5. From the above reasoning given by the first respondent it is clear that there is unity of finance management and functional integrality between the two units as alleged by the petitioner. Even otherwise the facts set out above will make it abundantly clear that the financial, managerial and functional integrality between the two units cannot at all be disputed. The second respondent is managing both the printing press as well as the editorial and publication work relating to the medical journals. The maintenance of the press as well as the office establishment is from out of the subscription and the advertisement revenue from the publication of the two medical journals; and the printing press cannot be carried without the office establishment and vice versa. This will clearly establish the financial, managerial and functional integrality between the two units. The first respondent has taken the view in the impugned order that even though there is financial, managerial and functional integrality between the two units, they cannot be treated as a single unit in view of the fact that both are located in different premises which are not adjunct and registered under different enactments and that there are two separate unions for the press and the office. Therefore, the question is whether the location of the two units in two different premises and its registration under two different enactments will make them the two separate and independent units as has been held by the first respondent.

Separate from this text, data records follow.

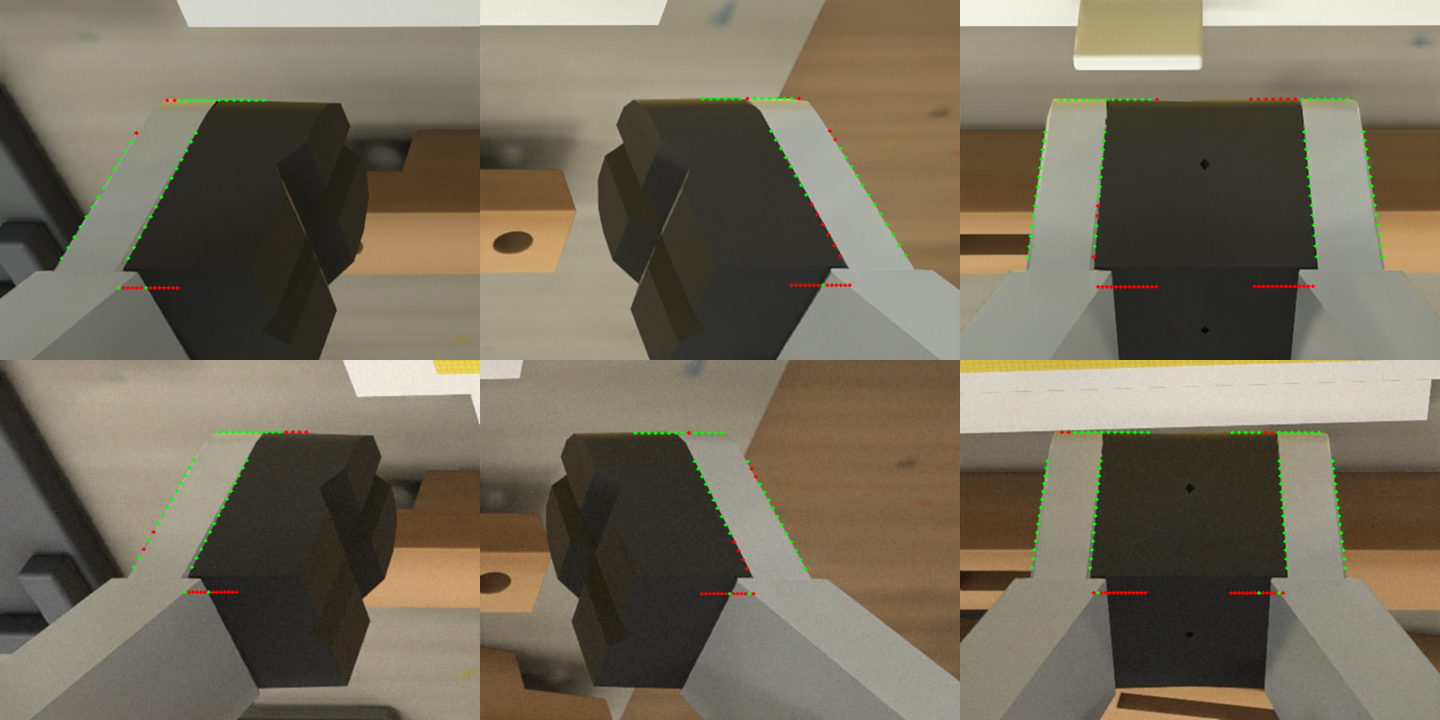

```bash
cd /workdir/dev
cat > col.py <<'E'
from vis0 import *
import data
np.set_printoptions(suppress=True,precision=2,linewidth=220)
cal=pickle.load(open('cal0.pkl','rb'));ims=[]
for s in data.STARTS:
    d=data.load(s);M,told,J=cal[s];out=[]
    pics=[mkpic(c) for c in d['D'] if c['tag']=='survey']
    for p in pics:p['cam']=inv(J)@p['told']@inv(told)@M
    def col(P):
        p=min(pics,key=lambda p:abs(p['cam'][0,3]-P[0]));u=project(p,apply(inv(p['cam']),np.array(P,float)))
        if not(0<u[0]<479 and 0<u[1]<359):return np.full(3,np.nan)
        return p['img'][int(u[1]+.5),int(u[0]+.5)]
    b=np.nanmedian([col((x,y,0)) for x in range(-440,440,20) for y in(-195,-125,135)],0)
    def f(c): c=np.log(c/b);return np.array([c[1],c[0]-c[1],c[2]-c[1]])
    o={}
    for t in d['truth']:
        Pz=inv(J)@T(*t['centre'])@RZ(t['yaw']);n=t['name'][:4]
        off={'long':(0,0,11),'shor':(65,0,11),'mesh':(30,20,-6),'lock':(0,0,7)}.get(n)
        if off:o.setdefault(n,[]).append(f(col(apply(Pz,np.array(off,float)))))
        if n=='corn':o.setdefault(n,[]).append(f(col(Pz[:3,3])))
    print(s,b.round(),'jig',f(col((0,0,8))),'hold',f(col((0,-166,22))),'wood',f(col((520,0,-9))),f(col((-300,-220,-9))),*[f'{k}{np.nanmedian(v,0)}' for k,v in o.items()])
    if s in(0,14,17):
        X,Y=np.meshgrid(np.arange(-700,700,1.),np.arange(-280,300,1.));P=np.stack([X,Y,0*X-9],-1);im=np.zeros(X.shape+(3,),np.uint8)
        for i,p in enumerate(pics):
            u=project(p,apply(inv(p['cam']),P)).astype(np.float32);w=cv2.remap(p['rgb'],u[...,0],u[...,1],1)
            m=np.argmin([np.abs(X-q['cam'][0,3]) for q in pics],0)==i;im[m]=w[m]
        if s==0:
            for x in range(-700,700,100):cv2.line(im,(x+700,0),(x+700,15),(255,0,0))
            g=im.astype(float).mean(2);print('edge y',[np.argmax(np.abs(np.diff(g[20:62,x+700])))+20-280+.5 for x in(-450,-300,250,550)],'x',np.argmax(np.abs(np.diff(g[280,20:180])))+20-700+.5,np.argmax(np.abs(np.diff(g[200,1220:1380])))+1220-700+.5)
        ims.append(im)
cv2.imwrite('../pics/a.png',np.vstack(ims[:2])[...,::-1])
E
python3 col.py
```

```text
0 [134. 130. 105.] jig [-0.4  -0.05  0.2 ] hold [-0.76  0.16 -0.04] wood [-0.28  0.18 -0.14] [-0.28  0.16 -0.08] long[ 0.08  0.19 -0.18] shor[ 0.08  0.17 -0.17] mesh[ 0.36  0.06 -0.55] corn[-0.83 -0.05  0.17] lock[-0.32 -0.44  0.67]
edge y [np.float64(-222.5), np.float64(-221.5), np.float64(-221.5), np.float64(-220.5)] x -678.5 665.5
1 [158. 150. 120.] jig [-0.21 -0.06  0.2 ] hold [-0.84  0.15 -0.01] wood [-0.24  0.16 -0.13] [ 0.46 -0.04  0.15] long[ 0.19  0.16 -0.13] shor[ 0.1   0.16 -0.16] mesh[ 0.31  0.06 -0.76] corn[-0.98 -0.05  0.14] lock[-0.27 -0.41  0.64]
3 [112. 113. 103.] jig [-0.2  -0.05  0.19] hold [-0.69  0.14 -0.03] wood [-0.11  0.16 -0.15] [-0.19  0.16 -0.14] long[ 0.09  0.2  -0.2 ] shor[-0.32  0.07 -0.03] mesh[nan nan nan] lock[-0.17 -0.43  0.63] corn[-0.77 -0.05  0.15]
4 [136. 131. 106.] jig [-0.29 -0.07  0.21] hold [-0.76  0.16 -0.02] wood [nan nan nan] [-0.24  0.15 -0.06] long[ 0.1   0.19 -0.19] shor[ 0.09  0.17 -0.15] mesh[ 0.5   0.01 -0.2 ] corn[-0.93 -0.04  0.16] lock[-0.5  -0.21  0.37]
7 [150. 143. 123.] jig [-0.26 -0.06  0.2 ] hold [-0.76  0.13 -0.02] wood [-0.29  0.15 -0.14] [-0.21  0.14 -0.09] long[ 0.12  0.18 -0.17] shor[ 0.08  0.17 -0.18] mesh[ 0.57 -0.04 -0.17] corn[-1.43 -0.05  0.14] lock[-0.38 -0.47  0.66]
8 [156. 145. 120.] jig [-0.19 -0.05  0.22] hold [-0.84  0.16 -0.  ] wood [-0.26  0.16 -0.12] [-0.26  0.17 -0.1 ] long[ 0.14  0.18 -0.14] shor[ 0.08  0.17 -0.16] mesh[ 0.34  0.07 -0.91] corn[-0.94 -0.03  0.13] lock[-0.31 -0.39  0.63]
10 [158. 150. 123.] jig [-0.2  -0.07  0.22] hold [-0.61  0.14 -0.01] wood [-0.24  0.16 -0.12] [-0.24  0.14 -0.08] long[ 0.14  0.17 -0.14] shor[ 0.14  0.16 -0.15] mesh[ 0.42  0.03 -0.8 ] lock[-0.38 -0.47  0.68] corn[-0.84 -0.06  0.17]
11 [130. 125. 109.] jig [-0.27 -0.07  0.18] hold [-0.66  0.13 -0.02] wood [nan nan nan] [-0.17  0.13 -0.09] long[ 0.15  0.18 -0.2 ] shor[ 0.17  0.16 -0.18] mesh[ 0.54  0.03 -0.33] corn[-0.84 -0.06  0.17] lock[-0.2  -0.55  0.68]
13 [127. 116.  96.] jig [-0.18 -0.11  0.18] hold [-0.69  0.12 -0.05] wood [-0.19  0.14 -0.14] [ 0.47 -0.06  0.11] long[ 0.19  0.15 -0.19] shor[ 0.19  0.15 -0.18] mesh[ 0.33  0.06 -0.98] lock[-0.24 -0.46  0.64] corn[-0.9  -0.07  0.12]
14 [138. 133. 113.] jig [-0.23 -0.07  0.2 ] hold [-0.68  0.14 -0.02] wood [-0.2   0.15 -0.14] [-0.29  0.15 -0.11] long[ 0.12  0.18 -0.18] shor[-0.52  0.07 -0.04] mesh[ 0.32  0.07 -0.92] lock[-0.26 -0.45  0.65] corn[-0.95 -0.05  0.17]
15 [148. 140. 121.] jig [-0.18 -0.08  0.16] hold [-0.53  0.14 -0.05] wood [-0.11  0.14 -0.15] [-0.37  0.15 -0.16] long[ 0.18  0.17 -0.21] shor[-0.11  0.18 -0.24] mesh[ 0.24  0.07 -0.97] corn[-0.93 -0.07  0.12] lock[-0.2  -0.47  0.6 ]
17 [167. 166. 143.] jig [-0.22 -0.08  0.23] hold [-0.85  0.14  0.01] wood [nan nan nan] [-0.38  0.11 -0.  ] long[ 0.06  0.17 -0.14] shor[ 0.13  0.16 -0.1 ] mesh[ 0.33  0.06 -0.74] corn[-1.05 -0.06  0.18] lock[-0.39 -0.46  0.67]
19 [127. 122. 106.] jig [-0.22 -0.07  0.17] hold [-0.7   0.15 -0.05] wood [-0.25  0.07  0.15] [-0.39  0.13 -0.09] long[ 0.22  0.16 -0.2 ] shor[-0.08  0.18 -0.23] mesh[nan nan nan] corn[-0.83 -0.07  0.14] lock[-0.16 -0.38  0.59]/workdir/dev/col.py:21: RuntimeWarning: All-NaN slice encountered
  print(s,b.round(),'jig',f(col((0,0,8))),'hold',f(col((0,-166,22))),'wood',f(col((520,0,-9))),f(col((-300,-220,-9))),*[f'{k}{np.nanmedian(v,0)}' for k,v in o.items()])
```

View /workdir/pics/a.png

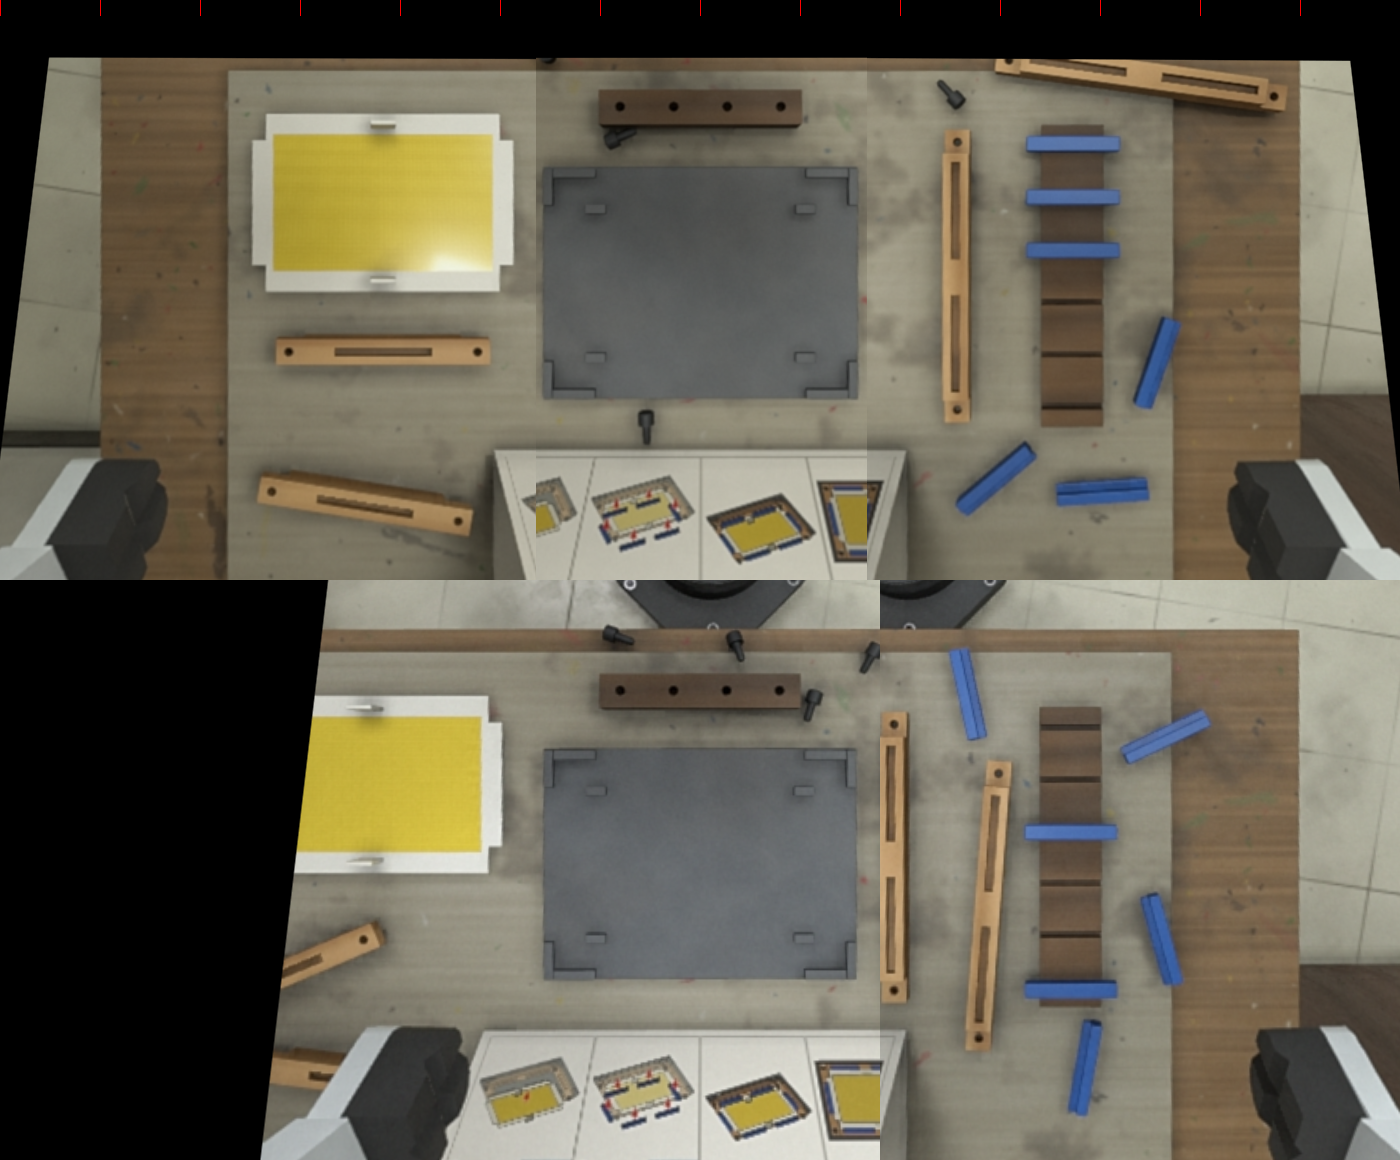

9. In A.C.C. Ltd. v. Their Workmen , the Supreme Court had to consider a question whether a company owning a cement factory and a lime stone quarry at two different places could be treated as one unit for the purpose of Section 25-E of the Industrial Disputes Act. After expressing the view that whether a particular unit is a part of another establishment is a pure question of fact, the Supreme Court proceeded to say that the raw materials for the cement factory were supplied by the lime stone quarry owned by the same management though situate about a mile and a half from the factory, that the management was maintaining one common account and were looked after by one manager and that the members of the staff were also transferred from quarry to the factory and nice versa according to exigencies, that there was general unity of purpose and functional integrality between the limestone quarry and the factory and therefore it should be treated as one establishment for the purpose of Section 25-E(iii) of the Industrial Disputes Act. According to the Supreme Court the tests which are normally to be applied to decide as to what constitute one establishment would be unity of ownership, management, supervision and control, unity of finance and employment, unity of labour and conditions of service of workmen, functional integrality, general unity of purpose and geographical proximity. The Supreme Court also pointed out that no particular test can be adopted as an absolute and invariable test, that indeed in a large number of cases, several tests may fall for consideration at the same time, and that the test to be adopted to determine the true relationship between the two units should depend or the facts of each case.